Why Full Employment Is Required to Sustain a Society That We're Proud to Live in
Stay up to date with the latest headlines via email.
This article is part of Back To Full Employment, a forum on the possibilities for full employment in today’s economy.
Robert Pollin makes a compelling case for the centrality of full employment to the creation of a decent society, to the ability of individuals and families to live with dignity rather than despair, and to the overall health of an economy in which consumer spending is key to sustained growth. His capsule history of economic thinking on the causes of unemployment and the tradeoff between employment and inflation -- from Marx to Milton Friedman to Gösta Rehn -- is informative, and his main policy recommendations are difficult to argue with: increase employment in the United States by shifting $330 billion in annual spending from the military and fossil-fuel sectors to public and private investments in education and clean energy for a net gain of 4.8 million jobs.

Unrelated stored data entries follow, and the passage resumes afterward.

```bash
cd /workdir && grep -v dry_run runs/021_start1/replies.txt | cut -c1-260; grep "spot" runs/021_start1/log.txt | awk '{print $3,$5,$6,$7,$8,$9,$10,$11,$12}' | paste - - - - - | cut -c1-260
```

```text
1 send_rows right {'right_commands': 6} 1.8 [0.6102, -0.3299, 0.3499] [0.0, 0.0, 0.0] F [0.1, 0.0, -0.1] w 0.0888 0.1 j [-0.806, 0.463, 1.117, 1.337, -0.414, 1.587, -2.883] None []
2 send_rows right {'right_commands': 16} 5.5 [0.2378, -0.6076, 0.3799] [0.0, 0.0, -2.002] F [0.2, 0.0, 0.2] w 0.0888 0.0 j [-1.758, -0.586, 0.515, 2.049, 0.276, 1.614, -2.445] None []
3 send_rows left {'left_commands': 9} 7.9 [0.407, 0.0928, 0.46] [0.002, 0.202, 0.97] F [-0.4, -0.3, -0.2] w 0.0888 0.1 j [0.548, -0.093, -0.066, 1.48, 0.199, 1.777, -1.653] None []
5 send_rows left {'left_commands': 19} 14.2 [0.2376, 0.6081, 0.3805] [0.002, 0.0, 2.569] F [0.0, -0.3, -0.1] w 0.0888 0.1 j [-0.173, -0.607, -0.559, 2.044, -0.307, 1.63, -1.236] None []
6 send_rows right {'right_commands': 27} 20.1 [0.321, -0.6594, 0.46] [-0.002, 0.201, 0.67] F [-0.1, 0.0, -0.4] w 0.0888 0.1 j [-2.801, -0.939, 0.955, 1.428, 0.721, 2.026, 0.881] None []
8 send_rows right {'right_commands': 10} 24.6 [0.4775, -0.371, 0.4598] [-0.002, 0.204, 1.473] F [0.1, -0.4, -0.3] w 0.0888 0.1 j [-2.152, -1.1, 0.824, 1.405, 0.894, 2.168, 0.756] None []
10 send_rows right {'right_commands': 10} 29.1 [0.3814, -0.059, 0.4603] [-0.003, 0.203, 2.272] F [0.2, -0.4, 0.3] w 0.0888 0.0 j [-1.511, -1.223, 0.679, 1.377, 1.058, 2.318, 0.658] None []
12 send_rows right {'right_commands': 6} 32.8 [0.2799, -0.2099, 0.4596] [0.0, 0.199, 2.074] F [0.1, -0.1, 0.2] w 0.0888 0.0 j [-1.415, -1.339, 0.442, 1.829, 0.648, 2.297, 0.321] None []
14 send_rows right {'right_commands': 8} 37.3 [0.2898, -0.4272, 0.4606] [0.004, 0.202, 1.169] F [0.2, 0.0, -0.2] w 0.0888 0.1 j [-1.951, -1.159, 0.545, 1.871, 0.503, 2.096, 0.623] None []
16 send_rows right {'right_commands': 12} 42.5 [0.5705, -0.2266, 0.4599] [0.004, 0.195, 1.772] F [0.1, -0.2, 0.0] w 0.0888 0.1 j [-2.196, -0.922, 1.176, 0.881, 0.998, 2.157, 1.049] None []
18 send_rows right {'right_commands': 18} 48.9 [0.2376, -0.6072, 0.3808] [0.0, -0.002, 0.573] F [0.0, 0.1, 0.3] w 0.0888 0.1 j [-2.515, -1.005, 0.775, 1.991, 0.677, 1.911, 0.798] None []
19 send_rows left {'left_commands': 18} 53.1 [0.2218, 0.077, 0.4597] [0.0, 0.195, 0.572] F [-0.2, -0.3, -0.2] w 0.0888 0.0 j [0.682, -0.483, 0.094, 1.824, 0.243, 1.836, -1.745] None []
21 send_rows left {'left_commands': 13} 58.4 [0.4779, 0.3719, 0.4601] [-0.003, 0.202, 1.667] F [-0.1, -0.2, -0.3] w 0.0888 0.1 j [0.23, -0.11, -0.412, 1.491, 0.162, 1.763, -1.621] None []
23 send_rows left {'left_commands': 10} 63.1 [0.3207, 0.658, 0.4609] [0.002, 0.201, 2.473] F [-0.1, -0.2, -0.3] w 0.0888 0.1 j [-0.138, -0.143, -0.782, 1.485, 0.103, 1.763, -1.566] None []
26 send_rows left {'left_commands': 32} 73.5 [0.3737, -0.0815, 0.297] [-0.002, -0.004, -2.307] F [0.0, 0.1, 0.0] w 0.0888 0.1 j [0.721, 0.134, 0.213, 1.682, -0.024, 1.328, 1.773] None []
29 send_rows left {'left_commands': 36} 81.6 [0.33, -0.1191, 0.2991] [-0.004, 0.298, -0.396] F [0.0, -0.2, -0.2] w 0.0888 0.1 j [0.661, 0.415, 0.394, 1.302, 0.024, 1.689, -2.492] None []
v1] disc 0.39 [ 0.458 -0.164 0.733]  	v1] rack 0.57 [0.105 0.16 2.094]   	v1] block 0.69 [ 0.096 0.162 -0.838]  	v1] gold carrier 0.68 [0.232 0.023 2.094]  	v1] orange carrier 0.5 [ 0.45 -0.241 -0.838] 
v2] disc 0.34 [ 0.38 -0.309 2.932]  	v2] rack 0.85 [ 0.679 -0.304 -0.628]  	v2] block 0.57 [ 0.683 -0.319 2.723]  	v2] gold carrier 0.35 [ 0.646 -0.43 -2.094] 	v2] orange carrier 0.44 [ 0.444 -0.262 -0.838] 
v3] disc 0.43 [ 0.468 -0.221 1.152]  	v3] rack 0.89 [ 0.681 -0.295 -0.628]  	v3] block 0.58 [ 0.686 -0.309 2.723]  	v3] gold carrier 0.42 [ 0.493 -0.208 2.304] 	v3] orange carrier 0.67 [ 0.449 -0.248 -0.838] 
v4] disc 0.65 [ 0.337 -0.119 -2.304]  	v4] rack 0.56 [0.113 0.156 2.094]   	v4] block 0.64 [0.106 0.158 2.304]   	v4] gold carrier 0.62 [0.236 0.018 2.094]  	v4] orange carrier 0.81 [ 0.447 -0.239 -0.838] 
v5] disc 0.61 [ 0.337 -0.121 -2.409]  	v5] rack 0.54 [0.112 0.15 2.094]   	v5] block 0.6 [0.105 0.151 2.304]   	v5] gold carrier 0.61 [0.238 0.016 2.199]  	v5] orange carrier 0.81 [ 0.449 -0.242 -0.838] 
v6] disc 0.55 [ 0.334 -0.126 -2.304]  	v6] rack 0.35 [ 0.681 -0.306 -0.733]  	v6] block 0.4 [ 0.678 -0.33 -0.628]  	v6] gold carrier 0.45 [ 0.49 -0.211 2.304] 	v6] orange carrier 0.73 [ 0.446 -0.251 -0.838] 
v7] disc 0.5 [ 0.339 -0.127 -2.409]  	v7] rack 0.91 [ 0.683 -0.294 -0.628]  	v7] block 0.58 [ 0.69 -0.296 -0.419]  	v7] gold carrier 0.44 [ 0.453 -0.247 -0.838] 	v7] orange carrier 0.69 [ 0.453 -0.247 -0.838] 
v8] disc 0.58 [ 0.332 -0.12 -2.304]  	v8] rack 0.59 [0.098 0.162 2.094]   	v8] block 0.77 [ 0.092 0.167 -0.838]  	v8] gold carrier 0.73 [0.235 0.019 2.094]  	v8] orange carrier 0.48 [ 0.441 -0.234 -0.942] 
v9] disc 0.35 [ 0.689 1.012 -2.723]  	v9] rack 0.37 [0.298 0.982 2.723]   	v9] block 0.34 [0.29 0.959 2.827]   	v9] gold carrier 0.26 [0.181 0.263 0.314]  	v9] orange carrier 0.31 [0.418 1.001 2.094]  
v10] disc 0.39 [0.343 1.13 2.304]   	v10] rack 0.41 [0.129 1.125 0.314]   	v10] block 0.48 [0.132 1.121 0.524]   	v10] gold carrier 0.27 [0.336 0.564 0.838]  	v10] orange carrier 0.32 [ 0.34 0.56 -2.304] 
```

I do have one quarrel with the analysis. Pollin observes the low unemployment achieved by the U.S. economy in the late 1990s despite globalization and accepts this as evidence that the United States doesn’t have to address its trade deficit to achieve full employment. But this was possible only in a bubble scenario. With a high trade deficit, either the public or private sector (the latter, in the 1990s example) must incur debt in order to maintain high employment. Reducing the trade deficit is essential to sustaining full employment without a repeat of bubble boom and bust.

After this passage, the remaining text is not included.